When computing B(v), we enumerate v's neighbor w, and count the number of common neighbors of v and w. This can be done in O(\frac{N}{64}) by using bitsets: we maintain a huge binary number mask_v for every vertex v. mask_v's w-th bit is 1 if and only if (v,w)\in E. Then to count the number of common neighbors of v and w, we perform “and” operation on the two masks and count the number of 1's in the result, i.e, (mask[v]&mask[w]).count().

The overall complexity is O(\frac{MN}{64}).


If your solution is different with ours, feel free to leave a comment.


Author’s solution can be found here.
Tester’s solution can be found here.


Subtask 2 and 4
The answer is the number of ways to choose the following things:

a subset SS of VV;
a list of edges of length kk: (e1,e2,…,ek)

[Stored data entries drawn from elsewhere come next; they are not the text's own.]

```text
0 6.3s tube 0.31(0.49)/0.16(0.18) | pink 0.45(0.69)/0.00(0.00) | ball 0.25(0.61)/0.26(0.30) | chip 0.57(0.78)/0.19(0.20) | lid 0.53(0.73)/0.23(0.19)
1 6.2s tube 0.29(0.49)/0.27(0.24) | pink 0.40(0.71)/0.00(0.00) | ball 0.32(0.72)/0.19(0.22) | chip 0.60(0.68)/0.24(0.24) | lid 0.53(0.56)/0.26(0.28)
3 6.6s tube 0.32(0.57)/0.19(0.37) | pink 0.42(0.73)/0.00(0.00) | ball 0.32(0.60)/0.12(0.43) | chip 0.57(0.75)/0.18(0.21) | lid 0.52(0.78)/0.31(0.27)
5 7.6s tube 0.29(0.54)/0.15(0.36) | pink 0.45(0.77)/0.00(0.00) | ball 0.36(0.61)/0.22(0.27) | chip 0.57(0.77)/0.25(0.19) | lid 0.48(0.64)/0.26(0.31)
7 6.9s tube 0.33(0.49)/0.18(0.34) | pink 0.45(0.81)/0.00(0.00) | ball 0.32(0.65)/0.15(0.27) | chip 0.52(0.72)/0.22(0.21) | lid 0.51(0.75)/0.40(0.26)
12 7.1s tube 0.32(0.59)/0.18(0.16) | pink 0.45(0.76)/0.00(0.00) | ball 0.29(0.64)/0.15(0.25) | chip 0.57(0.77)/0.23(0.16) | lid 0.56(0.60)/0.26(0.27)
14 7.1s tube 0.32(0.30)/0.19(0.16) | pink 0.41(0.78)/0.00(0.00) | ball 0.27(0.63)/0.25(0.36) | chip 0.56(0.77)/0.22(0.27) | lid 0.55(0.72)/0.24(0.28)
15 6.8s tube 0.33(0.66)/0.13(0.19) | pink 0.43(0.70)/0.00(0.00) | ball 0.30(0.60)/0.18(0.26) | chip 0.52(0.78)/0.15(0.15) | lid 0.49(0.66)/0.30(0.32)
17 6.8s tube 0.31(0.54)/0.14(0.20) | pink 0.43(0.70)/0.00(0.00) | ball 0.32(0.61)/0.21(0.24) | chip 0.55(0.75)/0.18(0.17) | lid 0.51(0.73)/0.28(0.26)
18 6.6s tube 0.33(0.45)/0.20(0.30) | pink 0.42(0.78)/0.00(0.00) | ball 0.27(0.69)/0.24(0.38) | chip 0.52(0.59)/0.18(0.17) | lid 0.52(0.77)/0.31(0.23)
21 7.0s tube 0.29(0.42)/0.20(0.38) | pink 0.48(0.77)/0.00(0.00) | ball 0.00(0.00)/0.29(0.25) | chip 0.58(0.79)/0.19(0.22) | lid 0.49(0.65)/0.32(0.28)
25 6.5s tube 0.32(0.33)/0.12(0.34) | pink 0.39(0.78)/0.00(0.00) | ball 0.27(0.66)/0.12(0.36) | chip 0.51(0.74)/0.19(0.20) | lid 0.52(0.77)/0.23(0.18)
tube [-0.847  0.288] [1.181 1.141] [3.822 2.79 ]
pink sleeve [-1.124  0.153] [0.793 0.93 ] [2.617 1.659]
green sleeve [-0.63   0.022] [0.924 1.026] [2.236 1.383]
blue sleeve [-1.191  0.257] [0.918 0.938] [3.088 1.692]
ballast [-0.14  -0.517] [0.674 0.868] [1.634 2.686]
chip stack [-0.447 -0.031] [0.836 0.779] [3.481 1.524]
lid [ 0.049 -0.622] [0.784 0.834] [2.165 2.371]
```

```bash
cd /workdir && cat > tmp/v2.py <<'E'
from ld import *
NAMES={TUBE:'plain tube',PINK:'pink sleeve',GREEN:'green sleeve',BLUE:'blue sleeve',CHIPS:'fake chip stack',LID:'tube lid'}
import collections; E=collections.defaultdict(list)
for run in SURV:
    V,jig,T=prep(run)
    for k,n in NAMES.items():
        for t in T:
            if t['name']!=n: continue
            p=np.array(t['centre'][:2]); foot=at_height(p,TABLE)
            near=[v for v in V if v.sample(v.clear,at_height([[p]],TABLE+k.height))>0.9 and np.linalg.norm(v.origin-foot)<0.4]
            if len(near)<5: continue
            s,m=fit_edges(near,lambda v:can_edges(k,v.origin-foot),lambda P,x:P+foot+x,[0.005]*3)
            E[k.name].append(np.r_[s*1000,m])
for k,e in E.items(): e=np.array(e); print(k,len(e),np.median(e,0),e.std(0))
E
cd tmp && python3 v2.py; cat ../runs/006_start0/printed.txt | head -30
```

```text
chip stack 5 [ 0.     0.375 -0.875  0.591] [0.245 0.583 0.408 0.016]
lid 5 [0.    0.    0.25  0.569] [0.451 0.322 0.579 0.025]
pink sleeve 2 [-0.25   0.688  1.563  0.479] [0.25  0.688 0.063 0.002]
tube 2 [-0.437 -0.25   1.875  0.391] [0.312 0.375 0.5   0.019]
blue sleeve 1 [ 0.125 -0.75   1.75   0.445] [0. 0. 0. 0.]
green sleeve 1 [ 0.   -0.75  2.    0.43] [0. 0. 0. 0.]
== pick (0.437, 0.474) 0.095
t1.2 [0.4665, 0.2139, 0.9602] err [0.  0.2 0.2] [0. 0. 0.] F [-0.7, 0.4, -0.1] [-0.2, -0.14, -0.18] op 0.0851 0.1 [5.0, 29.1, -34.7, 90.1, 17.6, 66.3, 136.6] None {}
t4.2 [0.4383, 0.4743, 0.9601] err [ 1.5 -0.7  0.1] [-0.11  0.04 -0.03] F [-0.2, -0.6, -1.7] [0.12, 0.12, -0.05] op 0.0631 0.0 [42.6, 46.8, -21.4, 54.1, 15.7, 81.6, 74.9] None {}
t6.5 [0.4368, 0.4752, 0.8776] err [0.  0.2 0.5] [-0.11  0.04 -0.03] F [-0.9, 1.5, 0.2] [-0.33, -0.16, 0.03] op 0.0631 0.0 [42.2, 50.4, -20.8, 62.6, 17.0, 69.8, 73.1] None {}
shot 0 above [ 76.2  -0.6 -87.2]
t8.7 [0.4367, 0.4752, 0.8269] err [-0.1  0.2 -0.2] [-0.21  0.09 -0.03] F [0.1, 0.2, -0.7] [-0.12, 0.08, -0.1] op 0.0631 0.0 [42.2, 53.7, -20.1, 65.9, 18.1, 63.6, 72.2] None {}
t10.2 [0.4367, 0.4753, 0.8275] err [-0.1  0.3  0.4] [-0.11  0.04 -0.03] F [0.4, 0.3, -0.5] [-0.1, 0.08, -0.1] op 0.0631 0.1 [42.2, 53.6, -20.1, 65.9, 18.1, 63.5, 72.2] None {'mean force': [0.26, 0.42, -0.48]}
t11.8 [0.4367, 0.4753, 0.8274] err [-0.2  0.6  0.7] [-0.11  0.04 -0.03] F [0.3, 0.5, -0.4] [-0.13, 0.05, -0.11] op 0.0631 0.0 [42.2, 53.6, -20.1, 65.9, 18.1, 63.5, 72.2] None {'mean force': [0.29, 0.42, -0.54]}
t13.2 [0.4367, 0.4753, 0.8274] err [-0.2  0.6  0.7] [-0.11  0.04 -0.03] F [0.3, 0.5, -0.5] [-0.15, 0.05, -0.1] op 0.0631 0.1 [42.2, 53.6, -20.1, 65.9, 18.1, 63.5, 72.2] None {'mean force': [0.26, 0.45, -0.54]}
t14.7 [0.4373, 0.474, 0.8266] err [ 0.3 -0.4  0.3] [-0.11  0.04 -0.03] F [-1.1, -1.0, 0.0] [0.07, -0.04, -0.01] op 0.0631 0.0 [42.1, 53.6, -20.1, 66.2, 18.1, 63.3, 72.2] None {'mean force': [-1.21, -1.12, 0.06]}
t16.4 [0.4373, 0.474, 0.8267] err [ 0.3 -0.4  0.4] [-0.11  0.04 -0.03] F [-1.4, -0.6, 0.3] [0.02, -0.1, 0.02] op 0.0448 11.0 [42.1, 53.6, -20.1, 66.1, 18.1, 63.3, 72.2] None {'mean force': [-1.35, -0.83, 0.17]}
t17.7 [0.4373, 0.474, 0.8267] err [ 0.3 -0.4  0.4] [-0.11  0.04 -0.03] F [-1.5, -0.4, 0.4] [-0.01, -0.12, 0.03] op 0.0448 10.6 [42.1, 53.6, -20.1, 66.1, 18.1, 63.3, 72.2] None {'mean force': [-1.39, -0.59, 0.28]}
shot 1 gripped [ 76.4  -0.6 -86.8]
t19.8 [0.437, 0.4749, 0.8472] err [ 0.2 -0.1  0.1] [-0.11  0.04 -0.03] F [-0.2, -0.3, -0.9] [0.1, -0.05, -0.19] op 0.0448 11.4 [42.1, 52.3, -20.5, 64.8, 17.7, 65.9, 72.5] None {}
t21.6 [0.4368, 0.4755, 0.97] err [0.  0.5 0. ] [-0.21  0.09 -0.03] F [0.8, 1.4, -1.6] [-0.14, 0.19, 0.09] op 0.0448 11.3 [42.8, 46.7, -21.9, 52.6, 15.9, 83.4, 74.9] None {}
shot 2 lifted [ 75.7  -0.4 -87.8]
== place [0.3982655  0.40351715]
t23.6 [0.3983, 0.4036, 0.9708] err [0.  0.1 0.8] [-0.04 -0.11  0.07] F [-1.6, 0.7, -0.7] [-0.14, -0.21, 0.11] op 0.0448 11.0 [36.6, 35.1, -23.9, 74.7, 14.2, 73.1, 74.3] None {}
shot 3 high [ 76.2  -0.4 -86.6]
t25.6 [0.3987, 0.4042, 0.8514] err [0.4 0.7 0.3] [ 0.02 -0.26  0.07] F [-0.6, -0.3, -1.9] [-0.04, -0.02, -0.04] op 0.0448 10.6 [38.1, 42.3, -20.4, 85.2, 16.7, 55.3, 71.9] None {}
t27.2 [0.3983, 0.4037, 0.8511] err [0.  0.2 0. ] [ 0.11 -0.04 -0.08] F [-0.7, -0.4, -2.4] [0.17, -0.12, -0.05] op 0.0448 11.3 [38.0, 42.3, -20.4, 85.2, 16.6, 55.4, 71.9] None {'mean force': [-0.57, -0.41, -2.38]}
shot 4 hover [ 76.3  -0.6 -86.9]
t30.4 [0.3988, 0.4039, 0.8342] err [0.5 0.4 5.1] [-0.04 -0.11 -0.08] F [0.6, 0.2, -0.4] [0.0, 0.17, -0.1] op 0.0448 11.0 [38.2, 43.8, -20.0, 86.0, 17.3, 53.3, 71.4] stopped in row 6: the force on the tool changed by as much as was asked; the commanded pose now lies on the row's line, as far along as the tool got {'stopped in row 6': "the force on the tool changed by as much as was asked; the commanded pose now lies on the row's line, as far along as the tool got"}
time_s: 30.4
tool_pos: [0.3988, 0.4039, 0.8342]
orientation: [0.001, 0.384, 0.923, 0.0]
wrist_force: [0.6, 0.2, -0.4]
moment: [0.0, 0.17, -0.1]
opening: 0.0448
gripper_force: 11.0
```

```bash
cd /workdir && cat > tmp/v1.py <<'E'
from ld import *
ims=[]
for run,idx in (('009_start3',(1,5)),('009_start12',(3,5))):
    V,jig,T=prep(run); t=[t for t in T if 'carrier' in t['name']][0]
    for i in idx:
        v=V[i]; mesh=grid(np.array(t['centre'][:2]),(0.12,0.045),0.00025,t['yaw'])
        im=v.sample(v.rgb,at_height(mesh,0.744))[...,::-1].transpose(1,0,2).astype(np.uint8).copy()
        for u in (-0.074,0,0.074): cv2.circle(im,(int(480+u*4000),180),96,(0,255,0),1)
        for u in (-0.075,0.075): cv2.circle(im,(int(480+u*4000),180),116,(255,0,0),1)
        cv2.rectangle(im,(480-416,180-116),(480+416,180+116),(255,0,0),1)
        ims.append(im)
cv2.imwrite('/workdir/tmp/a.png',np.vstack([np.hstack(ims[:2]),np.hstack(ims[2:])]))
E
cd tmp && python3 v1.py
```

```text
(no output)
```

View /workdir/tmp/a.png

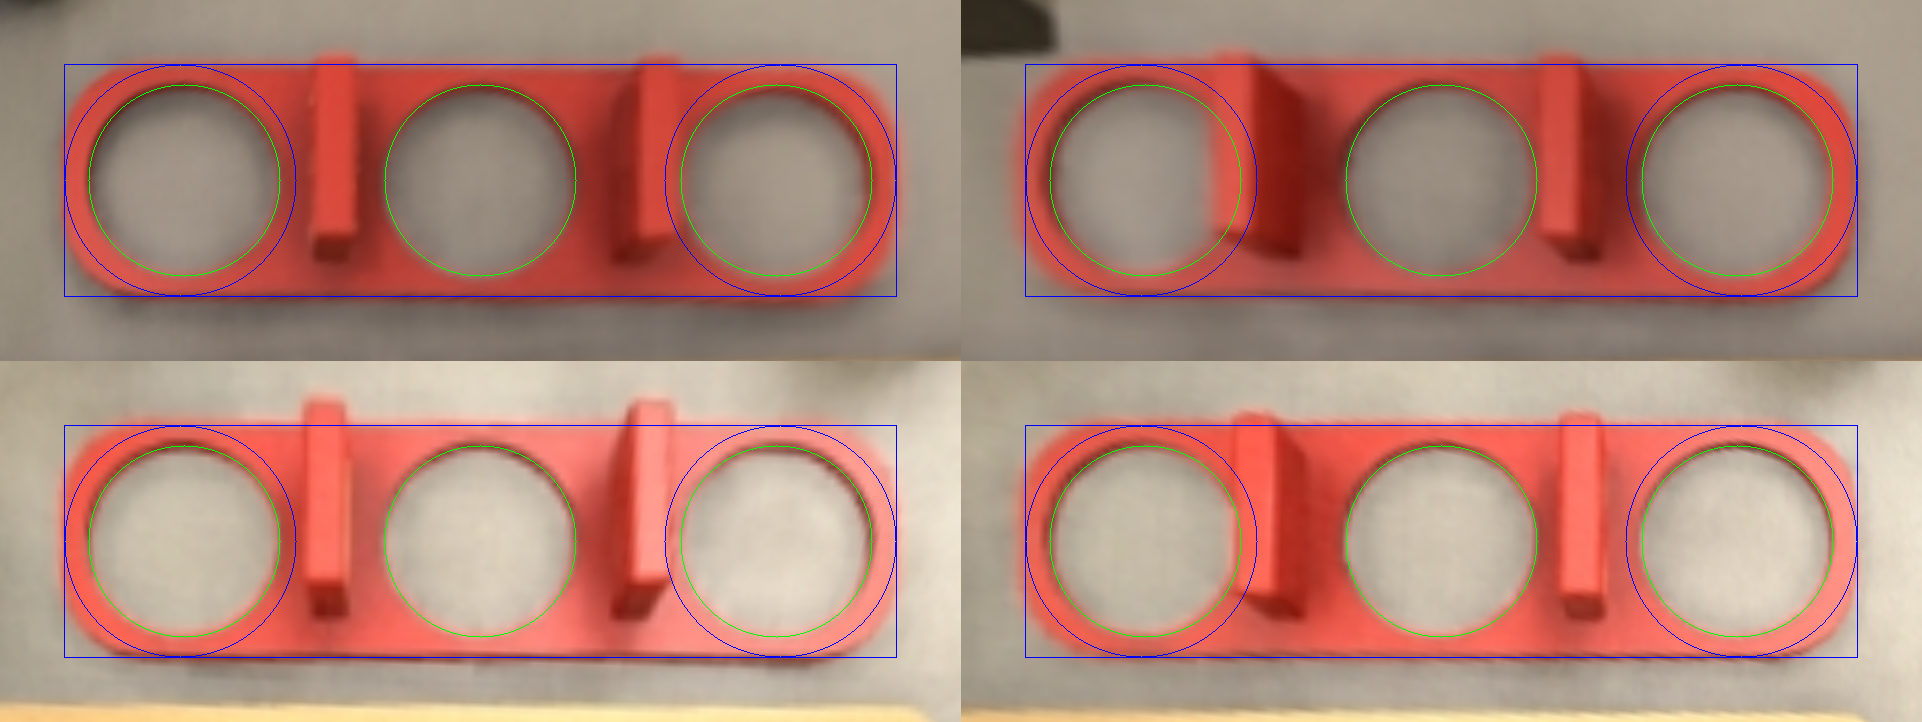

I will appreciate if someone can help me in understanding how we arrive to this conclusion. Also, if its okay, can someone give some details of Subtask 1 as well? It surely wasnt that simple, atleast for me, so I am looking at ways to refine my approach :slight_smile:


I would like to share my approach, as I came up with it at a cost of 5 full pieces of A4 paper.

I only use math derivation to solve it and it seems a bit different from the editorial.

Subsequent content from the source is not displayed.